All the classic custom-chipset DMA requires the data to be 2, 4- or 8-byte aligned (exact alignment depends on what type of DMA). Audio DMA, for instance, needs 2-byte alignment.

You might encounter this if you attempt to include a module into your program. All samples inside of the module are located at an even number of bytes from the beginning of the module, so if the module itself begins at an even address -> all samples will be located at even addresses.

Align by doing a CNOP 0,2 before including the module.

DMA will generally not fail if a non-aligned address is specified -- it simply ignores the lowest bit(s) of the address (assumes that they are zero).


I should also point out that just doing CNOP 0,1024 will not guarantee that the following chunk of code/data will be 1024-byte aligned in memory: the CNOP command aligns the code/data with respect to the start of the current section, not with respect to memory address 0. To get 1024-byte alignment, the section itself must be 1024-byte aligned.
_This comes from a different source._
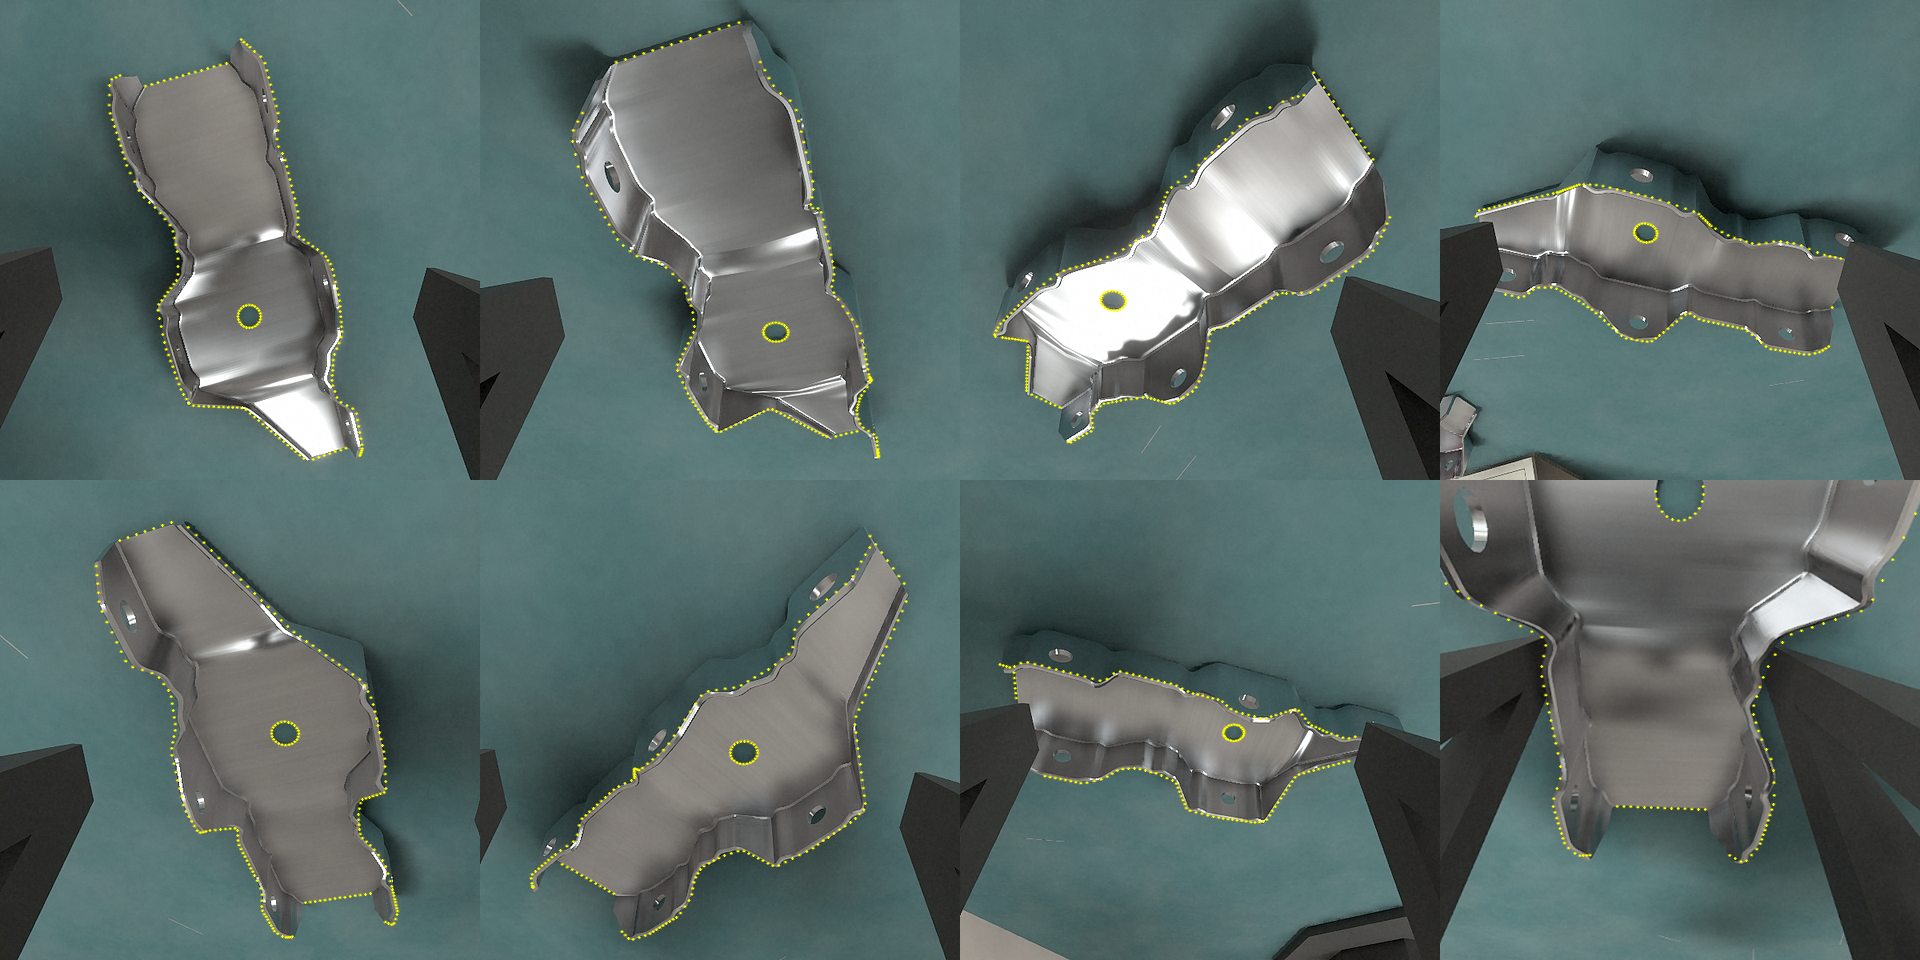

What is the situation under AmigaOS?

AmigaOS's executable-loader will load the program into memory one section at a time. Before loading a section into memory, a buffer large enough to hold the section is allocated using an AllocMem() or similar call. AllocMem() happens to always return 8-byte aligned chunks under all versions of AmigaOS so far.

So: Sections will get 8-byte aligned, and therefore a CNOP 0,2 / CNOP 0,4 / CNOP 0,8 will behave as expected.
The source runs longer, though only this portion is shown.